Skillet Tuna Noodle Casserole

Even though dietary fat isn’t an issue for me (since I malabsorb 60% of my fat intake), other members of my family who live here aren’t quite so lucky. This recipe, which I started making over a year ago, is a good compromise – virtually all of the flavor of a more rich tuna noodle casserole, without all of the guilt.

Skillet Tuna Casserole

Skillet Tuna Noodle Casserole
recipe courtesy Eating Well Magazine

8 ounces whole-wheat egg noodles
1 tablespoon extra-virgin olive oil
1 medium onion, finely chopped
8 ounces mushrooms, sliced
1/2 teaspoon salt
1/2 cup dry white wine
6 tablespoons all-purpose flour
3 cups nonfat milk
1/2 teaspoon freshly ground pepper
12 ounces canned chunk light tuna (see Tip), drained
1 cup frozen peas, thawed
1 cup finely grated Parmesan cheese, divided
1/2 cup coarse dry whole-wheat breadcrumbs (see Tip)

1. Bring a large pot of water to a boil. Cook noodles until just tender, 6 to 8 minutes or according to package directions. Drain and rinse.

2. Position rack in upper third of oven and preheat broiler.

3. Meanwhile, heat oil in a large ovenproof skillet over medium-high heat. Add onion, mushrooms and salt and cook, stirring often, until the onion is softened but not browned, about 5 minutes. Add wine and cook until evaporated, 4 to 5 minutes. Sprinkle flour over the vegetables; stir to coat. Add milk and pepper and bring to a simmer, stirring constantly. Stir in tuna, peas and 1/2 cup Parmesan until evenly incorporated.
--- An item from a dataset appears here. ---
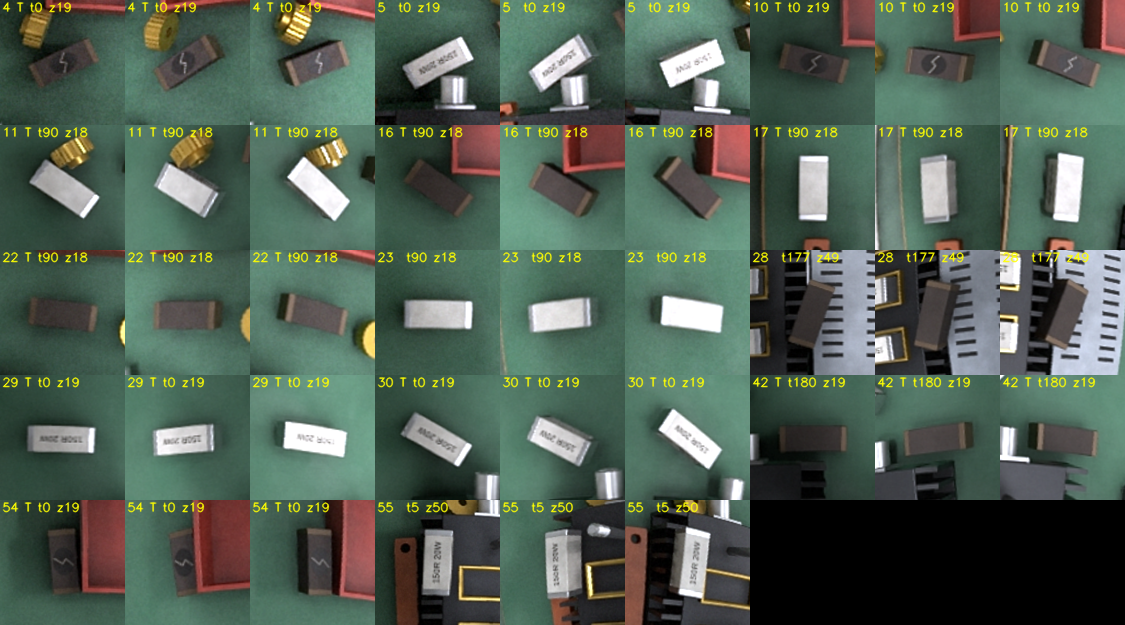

Then, stir in the noodles (the pan will be very full). Remove from the heat.

4. Sprinkle the casserole with breadcrumbs and the remaining 1/2 cup Parmesan. Broil until bubbly and lightly browned on top, 3 to 4 minutes.

NUTRITION INFORMATION: Per serving: 406 calories; 8 g fat (3 g sat, 3 g mono); 53 mg cholesterol; 47 g carbohydrate; 32 g protein; 5 g fiber; 684 mg sodium; 593 mg potassium.
Nutrition bonus: Calcium (30% daily value), Potassium (17% dv), Iron, Vitamin A & Vitamin C (15% dv), good source of omega-3s. 3 Carbohydrate Servings
Exchanges: 2 1/2 starch, 1/2 nonfat milk, 3 lean meat

TIP: Tips: Chunk light tuna, which comes from the smaller skipjack or yellowfin, has less mercury than canned white albacore tuna. FDA/EPA advice recommends no more than 6 ounces of albacore a week; up to 12 ounces canned light is considered safe.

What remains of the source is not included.